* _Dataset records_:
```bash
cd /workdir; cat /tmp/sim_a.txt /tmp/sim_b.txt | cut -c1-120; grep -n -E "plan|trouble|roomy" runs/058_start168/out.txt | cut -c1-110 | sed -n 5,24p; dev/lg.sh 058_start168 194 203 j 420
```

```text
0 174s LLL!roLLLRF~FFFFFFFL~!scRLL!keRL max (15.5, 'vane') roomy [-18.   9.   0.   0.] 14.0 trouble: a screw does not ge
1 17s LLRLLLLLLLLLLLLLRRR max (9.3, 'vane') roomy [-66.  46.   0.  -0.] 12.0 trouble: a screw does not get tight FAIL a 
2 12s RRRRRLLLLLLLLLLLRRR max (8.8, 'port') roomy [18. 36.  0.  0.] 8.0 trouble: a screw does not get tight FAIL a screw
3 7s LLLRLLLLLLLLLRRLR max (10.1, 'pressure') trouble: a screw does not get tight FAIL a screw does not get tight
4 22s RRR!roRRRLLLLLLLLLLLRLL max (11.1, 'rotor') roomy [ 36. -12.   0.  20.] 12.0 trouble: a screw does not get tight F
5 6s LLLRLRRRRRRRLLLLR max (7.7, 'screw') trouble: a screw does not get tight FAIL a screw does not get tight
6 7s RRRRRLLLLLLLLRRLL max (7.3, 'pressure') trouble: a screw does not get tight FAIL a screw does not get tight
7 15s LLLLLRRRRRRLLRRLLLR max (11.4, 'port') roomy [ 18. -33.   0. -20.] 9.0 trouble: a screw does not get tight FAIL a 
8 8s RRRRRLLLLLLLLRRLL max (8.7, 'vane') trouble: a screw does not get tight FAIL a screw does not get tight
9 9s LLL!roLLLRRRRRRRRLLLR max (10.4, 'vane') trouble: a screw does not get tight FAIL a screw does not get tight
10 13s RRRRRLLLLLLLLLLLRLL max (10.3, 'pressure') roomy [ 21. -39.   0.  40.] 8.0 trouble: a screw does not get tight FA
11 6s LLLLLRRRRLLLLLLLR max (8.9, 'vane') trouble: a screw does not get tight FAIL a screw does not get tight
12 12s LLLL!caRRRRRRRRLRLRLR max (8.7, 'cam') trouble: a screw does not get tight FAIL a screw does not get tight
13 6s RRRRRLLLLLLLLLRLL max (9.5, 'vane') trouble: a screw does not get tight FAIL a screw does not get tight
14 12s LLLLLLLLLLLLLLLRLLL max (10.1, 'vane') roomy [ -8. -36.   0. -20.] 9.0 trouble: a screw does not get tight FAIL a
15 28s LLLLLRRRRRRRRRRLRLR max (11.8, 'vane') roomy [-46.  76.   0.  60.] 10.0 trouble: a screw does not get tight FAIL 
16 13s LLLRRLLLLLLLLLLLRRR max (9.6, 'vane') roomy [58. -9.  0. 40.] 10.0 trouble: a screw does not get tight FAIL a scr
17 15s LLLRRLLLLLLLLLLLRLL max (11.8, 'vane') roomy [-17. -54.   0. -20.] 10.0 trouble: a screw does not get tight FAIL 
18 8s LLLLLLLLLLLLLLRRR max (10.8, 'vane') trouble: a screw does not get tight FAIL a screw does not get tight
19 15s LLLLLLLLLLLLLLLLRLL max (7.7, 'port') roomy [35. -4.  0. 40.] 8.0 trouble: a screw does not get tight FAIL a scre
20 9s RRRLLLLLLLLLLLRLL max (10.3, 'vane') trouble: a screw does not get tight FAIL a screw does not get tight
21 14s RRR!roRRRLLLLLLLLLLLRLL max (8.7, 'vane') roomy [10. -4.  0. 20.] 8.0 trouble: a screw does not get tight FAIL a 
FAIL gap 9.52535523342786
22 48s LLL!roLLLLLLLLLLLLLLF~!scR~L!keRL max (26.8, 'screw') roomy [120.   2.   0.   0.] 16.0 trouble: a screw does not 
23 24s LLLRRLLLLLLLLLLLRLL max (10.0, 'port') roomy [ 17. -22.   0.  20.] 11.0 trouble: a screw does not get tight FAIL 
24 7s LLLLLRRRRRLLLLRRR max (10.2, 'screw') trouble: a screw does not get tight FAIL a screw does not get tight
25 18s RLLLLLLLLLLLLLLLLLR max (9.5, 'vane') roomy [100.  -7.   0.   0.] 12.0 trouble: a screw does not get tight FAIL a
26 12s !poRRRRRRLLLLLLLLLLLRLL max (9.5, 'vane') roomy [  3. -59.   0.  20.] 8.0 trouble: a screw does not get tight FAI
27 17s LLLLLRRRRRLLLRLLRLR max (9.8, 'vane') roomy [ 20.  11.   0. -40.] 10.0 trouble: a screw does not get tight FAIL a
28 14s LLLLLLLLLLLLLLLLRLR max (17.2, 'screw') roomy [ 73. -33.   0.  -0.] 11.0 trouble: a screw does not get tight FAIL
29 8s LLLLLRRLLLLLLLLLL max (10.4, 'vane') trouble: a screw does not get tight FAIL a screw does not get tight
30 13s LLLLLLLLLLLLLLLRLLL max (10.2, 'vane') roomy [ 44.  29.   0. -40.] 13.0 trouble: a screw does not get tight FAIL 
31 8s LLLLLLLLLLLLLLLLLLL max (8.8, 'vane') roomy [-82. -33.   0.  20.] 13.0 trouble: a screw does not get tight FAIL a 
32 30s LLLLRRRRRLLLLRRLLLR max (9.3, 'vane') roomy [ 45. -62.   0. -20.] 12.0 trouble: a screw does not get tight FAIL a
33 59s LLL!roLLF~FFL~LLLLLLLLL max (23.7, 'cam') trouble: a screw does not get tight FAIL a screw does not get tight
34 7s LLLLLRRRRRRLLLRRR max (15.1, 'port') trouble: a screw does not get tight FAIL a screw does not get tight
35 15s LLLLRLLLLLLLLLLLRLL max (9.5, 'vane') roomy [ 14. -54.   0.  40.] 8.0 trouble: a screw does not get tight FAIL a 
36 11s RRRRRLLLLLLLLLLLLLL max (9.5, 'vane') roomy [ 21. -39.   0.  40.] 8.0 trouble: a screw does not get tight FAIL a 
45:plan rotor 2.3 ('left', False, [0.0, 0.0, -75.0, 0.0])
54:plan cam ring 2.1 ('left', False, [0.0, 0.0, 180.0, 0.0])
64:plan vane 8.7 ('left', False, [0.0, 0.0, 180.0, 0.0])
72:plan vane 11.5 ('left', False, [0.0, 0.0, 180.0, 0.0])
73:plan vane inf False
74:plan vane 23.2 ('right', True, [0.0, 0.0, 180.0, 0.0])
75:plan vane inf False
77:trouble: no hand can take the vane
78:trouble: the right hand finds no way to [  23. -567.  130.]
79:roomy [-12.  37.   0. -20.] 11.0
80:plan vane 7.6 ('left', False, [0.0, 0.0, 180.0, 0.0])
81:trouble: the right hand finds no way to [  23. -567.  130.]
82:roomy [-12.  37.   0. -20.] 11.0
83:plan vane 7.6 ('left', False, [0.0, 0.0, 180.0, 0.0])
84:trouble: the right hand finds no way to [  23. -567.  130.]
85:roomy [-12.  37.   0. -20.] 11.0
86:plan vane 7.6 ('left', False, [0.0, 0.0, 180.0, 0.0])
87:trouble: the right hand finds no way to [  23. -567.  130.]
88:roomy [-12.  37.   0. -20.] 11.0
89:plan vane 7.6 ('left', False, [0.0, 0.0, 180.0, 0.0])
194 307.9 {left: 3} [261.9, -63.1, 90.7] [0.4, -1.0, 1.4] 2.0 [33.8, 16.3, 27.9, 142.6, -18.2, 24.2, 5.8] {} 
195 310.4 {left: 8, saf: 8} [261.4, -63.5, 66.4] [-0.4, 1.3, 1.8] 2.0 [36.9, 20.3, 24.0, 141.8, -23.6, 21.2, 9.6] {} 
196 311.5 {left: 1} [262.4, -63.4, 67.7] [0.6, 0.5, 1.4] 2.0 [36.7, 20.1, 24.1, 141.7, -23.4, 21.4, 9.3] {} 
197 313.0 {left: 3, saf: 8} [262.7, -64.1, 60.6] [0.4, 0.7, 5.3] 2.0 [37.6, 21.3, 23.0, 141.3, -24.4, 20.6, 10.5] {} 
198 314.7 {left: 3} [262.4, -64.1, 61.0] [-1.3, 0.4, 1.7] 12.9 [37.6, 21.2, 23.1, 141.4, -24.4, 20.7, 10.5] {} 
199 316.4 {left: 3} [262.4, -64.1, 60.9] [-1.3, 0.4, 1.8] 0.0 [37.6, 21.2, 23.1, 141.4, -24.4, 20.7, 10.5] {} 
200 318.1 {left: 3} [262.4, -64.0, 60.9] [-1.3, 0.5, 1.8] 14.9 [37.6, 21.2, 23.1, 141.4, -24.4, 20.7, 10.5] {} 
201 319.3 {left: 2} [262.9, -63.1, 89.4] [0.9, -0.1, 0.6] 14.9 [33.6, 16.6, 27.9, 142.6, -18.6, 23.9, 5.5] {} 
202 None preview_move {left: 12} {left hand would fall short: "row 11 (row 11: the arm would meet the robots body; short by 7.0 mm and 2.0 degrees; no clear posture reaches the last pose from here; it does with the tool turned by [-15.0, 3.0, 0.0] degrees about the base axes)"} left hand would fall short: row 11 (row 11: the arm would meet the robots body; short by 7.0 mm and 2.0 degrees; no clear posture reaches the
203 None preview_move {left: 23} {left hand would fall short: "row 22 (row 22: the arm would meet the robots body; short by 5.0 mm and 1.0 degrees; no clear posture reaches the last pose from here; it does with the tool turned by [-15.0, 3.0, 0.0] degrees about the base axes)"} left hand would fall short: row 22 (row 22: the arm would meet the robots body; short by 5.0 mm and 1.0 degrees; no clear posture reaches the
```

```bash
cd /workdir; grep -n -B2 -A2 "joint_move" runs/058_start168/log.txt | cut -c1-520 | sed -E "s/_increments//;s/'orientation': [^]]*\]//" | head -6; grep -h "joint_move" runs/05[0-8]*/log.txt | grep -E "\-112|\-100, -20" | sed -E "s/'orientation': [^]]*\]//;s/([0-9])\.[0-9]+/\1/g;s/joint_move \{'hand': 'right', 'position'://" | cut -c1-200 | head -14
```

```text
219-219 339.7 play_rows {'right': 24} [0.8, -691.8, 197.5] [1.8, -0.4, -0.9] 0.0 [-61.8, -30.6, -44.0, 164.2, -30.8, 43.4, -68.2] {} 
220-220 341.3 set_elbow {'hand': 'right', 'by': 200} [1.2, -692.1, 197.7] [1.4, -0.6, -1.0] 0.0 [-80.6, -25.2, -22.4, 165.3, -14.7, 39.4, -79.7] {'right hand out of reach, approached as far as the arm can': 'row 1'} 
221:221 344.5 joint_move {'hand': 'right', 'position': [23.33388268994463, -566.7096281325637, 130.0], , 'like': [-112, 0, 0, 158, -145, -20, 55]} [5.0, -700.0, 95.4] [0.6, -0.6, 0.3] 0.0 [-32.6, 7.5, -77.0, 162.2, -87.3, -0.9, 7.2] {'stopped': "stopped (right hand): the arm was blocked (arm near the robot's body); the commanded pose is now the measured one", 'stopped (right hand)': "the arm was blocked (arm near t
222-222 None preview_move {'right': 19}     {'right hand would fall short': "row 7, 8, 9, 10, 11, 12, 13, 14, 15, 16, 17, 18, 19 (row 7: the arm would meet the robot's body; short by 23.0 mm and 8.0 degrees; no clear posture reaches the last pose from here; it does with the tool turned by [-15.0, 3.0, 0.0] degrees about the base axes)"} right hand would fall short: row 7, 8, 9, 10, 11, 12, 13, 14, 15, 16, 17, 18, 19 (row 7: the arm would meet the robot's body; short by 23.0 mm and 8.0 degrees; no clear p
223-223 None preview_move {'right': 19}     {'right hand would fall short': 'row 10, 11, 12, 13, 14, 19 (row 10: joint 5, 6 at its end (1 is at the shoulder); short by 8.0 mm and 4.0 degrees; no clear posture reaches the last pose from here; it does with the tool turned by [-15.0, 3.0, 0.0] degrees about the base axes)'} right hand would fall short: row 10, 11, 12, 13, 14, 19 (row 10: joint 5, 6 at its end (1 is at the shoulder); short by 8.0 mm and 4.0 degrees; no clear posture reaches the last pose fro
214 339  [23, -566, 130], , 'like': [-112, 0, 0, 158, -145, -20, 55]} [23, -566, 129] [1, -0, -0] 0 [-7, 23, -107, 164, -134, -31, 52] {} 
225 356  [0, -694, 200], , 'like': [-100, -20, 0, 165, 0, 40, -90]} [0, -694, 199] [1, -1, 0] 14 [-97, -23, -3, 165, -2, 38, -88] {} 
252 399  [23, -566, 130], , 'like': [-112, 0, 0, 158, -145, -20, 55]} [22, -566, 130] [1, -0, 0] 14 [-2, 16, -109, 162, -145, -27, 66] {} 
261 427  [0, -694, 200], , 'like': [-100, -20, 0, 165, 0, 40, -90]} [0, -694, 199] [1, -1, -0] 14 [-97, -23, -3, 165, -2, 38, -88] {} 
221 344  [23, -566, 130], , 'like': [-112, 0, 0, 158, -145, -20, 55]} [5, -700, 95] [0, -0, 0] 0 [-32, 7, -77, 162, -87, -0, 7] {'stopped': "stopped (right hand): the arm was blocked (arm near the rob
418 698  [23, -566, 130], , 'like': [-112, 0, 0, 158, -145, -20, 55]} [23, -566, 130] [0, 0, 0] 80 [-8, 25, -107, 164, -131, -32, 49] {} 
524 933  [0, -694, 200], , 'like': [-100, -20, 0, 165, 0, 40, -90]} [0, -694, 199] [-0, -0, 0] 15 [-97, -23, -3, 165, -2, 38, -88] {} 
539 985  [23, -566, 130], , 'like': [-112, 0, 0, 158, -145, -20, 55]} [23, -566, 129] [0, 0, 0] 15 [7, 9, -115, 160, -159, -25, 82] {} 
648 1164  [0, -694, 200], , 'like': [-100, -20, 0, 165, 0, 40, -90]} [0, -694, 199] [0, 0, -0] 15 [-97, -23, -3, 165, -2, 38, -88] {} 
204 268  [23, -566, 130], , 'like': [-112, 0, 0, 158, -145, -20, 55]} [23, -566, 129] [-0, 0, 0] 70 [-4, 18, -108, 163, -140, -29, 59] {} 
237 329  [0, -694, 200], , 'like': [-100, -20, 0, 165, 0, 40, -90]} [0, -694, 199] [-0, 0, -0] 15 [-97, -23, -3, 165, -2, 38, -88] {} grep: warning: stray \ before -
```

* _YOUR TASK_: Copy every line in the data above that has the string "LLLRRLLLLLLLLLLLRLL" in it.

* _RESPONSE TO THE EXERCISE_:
17 15s LLLRRLLLLLLLLLLLRLL max (11.8, 'vane') roomy [-17. -54.   0. -20.] 10.0 trouble: a screw does not get tight FAIL 
23 24s LLLRRLLLLLLLLLLLRLL max (10.0, 'port') roomy [ 17. -22.   0.  20.] 11.0 trouble: a screw does not get tight FAIL 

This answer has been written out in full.